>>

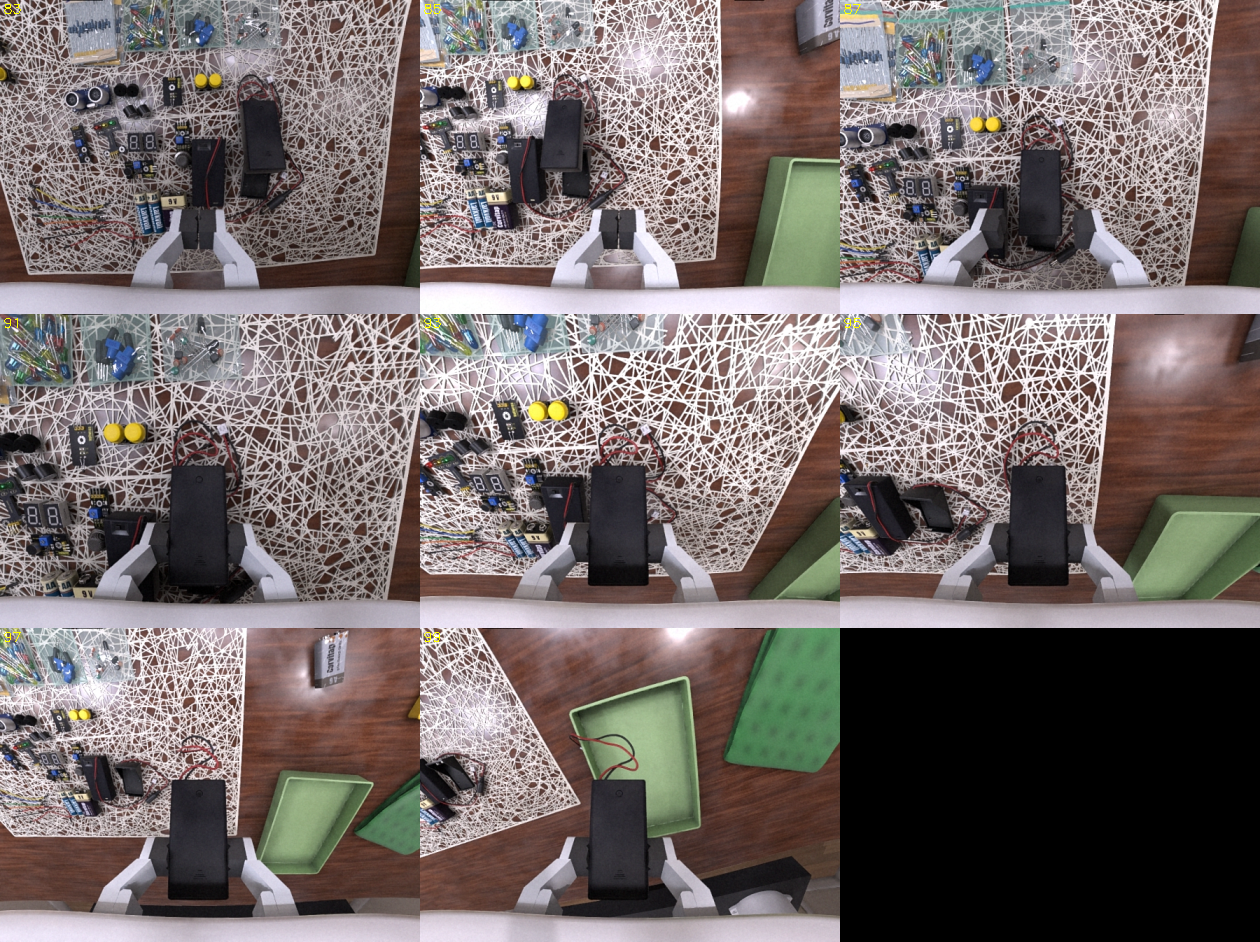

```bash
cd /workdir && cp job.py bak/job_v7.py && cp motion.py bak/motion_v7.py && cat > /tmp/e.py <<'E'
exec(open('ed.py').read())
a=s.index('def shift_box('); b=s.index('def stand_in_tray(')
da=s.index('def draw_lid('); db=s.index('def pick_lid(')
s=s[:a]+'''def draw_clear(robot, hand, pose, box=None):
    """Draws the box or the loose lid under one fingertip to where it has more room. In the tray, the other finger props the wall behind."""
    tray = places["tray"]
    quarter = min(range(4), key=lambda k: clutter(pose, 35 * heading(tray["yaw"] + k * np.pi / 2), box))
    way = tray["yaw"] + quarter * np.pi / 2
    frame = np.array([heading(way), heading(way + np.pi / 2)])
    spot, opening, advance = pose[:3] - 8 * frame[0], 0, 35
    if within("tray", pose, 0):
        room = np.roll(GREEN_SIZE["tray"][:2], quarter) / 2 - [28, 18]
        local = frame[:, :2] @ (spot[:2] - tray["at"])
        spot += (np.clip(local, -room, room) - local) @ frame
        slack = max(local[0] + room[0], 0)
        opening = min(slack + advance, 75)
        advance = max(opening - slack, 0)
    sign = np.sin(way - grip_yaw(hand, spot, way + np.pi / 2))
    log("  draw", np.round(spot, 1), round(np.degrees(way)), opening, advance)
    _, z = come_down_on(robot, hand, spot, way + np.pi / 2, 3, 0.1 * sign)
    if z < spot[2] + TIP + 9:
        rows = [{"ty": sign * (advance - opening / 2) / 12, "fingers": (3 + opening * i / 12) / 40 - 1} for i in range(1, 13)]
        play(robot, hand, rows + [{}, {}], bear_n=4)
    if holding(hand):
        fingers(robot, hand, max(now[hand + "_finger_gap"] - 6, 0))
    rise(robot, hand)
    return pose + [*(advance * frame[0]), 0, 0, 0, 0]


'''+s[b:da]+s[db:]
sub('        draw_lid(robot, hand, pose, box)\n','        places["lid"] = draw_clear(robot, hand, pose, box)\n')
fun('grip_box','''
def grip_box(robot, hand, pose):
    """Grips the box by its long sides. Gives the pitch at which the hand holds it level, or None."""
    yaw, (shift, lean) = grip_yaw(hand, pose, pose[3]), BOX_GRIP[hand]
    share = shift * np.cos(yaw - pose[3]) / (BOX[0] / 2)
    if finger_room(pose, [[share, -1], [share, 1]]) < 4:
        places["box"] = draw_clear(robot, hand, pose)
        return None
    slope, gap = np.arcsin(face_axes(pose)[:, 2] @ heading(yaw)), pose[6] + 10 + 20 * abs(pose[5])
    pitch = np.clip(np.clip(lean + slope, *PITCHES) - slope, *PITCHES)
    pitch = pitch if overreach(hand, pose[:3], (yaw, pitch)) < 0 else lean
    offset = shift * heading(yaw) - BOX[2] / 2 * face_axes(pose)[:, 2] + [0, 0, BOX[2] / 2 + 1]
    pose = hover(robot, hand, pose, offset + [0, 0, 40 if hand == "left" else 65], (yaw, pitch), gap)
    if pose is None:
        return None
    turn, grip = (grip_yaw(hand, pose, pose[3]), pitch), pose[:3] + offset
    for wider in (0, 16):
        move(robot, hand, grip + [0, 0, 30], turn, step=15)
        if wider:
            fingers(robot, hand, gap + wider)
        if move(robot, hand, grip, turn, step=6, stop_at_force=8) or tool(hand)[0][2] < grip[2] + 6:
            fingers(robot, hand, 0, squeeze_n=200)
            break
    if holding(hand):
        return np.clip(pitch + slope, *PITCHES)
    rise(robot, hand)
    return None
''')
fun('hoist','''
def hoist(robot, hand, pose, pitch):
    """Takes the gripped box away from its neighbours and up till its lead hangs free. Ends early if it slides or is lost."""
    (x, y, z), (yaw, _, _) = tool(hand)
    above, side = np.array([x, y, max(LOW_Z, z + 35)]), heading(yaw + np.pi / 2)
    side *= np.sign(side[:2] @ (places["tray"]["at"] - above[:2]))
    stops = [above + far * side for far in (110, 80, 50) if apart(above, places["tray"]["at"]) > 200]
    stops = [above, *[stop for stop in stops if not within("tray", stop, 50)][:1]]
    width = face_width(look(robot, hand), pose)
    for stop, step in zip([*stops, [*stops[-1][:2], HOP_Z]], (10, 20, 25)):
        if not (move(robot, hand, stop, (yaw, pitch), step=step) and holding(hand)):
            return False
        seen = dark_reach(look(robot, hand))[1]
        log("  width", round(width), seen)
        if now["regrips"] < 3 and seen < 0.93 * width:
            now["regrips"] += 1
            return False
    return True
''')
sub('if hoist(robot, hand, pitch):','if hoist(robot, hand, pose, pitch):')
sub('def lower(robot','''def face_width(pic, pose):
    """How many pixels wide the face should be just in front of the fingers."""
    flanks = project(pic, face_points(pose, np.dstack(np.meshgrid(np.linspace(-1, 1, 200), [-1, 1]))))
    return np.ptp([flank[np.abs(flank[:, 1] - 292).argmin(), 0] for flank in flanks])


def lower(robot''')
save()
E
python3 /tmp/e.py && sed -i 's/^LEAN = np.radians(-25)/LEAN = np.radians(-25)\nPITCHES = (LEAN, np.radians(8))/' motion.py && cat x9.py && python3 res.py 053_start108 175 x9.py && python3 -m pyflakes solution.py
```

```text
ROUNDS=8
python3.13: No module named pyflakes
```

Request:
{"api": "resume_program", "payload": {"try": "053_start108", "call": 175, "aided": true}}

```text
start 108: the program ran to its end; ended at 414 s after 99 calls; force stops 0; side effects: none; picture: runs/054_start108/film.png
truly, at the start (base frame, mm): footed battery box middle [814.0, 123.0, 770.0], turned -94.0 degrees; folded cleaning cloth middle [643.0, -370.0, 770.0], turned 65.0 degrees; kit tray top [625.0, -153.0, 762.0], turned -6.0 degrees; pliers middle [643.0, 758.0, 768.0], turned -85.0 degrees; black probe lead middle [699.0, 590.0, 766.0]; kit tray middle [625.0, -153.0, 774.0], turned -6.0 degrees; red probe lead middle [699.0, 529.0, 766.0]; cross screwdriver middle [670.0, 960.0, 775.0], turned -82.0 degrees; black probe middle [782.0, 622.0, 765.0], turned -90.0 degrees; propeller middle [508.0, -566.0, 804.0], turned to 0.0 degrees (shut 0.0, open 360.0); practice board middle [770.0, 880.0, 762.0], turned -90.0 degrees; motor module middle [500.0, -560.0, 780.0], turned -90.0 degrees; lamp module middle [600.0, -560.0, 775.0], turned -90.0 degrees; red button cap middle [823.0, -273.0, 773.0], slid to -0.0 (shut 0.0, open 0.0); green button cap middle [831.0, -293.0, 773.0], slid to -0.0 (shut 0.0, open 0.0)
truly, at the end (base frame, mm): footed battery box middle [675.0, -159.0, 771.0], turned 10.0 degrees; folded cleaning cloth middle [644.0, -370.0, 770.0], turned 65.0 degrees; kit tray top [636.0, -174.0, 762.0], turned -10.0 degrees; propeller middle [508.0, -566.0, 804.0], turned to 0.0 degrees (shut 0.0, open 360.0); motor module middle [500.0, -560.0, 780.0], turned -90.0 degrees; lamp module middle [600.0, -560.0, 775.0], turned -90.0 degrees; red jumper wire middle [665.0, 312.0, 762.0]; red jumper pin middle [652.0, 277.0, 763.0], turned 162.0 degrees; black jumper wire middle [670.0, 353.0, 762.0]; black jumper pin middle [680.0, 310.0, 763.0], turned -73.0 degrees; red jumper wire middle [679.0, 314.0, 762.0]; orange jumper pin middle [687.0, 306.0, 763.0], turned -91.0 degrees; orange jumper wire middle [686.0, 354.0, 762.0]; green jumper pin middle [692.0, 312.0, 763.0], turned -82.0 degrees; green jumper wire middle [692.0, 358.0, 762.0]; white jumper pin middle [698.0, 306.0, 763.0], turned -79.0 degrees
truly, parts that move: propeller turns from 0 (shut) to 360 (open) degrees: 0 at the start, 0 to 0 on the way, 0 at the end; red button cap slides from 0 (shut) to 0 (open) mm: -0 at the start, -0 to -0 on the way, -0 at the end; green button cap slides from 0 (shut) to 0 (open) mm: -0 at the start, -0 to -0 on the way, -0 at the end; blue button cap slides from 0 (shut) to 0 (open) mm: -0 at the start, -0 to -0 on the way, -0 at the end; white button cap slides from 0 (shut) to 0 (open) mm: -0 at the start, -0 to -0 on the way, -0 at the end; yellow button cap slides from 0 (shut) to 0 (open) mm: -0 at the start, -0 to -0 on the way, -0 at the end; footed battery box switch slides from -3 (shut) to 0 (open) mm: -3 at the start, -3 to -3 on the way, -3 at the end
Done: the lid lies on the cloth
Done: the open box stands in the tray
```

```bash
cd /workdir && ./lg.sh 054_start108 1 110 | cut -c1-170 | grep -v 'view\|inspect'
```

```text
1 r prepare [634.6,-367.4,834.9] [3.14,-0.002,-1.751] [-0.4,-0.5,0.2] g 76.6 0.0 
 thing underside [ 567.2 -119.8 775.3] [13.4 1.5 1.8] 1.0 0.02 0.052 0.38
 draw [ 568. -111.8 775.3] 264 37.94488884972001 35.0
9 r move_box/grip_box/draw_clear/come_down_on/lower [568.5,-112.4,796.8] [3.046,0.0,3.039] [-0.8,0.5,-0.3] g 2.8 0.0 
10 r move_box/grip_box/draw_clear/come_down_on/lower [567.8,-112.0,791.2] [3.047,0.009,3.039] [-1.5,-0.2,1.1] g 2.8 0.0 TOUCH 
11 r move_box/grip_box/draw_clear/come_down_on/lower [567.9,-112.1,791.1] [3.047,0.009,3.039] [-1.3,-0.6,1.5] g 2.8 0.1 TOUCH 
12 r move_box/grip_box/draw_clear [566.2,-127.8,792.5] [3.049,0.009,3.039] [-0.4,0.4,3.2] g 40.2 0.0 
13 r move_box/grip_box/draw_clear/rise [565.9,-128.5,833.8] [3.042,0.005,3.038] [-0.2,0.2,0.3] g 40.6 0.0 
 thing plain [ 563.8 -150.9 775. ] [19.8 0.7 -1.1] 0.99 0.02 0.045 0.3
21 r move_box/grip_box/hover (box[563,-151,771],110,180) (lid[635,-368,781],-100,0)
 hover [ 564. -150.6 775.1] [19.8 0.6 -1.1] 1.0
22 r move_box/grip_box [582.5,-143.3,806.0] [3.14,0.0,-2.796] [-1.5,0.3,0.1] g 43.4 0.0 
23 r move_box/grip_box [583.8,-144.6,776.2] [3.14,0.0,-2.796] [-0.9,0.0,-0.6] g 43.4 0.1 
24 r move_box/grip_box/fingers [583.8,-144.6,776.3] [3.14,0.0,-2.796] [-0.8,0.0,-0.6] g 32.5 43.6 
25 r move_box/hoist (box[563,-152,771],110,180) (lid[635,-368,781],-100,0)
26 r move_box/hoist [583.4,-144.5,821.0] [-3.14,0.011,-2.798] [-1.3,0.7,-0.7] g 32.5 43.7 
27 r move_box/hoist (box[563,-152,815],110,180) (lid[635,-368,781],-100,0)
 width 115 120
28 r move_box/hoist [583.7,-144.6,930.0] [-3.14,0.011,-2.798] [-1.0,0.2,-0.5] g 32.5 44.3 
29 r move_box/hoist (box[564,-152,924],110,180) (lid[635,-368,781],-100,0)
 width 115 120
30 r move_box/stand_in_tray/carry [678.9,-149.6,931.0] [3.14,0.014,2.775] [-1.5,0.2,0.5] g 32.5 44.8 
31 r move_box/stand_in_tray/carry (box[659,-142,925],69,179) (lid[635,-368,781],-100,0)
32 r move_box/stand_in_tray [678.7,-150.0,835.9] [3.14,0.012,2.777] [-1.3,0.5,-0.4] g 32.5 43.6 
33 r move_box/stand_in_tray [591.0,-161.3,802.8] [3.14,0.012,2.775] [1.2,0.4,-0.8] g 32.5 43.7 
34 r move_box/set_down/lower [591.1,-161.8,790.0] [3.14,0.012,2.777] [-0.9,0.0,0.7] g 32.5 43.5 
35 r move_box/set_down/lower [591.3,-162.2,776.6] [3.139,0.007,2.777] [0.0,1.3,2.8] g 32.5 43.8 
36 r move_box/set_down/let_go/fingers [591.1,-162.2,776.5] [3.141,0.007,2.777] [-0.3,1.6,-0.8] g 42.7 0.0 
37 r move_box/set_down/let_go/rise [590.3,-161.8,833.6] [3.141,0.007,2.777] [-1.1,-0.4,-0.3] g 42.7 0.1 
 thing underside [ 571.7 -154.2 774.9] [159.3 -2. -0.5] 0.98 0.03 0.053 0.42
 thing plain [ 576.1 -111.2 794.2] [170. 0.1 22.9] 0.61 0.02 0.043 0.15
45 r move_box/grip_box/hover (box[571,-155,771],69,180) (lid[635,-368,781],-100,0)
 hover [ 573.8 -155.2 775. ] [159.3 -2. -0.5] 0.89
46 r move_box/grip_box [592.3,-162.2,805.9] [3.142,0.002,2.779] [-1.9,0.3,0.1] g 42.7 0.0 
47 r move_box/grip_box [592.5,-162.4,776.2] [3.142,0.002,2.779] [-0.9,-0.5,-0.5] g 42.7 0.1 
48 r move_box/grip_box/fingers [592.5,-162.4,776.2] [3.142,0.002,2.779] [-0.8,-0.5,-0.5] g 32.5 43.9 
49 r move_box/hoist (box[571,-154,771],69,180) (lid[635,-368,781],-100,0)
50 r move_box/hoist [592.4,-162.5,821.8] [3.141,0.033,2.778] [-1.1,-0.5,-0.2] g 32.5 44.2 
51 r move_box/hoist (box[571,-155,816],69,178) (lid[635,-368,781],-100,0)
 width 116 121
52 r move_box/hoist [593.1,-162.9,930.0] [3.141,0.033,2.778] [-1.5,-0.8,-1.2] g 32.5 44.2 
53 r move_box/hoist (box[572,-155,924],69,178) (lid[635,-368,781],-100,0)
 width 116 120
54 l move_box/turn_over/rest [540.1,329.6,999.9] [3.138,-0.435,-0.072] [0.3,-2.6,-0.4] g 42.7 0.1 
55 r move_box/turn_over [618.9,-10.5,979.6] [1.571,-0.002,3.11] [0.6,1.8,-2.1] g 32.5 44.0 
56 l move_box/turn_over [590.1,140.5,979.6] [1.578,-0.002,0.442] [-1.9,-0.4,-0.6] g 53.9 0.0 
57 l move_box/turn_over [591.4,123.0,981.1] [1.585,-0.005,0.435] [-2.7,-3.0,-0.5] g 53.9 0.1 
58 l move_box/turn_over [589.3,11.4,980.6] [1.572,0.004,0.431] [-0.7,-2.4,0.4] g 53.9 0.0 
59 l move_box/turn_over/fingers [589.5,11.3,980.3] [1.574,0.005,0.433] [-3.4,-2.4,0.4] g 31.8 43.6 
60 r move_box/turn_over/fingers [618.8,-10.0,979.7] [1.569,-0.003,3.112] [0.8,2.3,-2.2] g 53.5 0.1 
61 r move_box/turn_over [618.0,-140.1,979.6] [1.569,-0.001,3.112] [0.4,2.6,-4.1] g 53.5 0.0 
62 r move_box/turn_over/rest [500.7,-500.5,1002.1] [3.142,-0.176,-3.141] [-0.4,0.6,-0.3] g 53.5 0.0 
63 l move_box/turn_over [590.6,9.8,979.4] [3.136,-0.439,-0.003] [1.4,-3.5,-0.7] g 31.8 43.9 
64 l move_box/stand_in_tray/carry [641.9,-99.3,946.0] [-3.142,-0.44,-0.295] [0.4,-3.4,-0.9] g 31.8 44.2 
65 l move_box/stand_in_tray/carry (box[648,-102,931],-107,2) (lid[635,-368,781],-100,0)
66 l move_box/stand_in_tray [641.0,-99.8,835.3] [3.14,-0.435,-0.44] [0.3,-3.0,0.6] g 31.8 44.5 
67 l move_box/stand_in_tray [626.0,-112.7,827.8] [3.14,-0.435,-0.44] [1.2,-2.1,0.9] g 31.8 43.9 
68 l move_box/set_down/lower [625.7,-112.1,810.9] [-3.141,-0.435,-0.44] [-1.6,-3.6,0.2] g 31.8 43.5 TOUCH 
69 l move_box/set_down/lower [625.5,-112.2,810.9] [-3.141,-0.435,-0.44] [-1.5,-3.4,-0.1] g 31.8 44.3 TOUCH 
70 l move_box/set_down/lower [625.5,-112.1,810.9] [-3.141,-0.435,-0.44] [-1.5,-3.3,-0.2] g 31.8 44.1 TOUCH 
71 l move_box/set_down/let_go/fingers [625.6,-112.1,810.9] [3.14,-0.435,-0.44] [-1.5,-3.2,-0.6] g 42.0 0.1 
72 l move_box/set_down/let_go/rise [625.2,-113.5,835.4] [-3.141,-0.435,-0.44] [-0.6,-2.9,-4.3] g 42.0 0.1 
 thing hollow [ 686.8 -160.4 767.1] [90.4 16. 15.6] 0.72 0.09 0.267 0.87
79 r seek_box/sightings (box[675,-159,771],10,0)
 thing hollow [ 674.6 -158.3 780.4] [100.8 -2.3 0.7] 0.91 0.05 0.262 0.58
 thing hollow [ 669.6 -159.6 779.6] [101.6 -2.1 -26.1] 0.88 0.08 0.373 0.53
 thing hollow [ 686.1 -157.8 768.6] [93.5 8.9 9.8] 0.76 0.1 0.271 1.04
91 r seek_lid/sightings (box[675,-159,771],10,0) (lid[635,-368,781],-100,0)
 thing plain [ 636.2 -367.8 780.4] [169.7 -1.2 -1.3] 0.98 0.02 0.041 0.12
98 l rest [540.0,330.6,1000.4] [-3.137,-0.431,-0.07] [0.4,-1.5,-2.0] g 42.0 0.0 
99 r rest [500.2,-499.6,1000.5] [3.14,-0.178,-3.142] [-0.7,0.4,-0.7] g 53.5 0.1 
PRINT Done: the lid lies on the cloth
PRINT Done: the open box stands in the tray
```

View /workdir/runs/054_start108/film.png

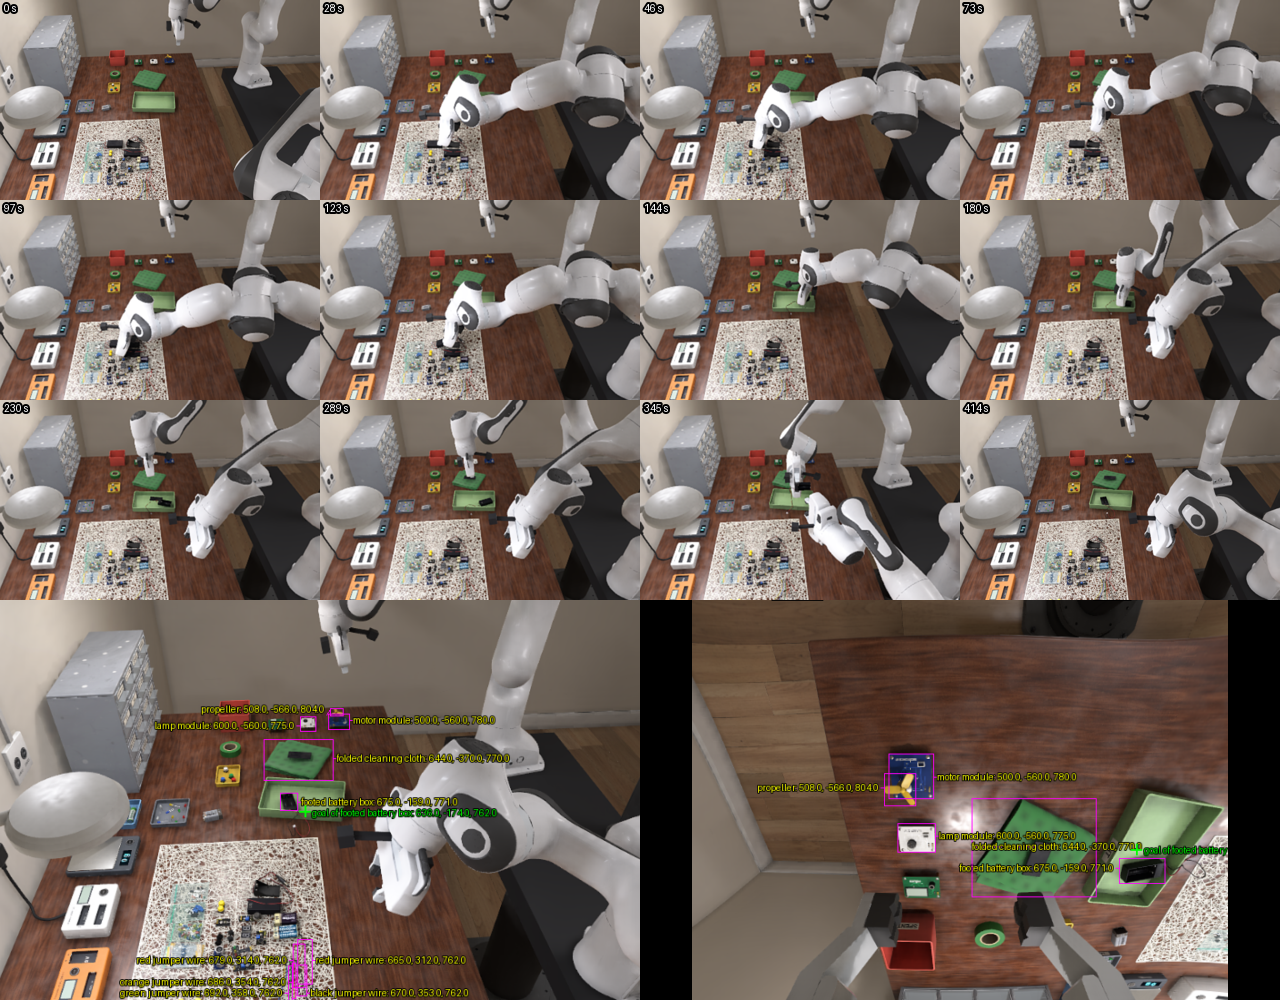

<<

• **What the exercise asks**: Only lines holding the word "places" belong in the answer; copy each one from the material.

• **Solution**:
    tray = places["tray"]
sub('        draw_lid(robot, hand, pose, box)\n','        places["lid"] = draw_clear(robot, hand, pose, box)\n')
        places["box"] = draw_clear(robot, hand, pose)
    side *= np.sign(side[:2] @ (places["tray"]["at"] - above[:2]))
    stops = [above + far * side for far in (110, 80, 50) if apart(above, places["tray"]["at"]) > 200]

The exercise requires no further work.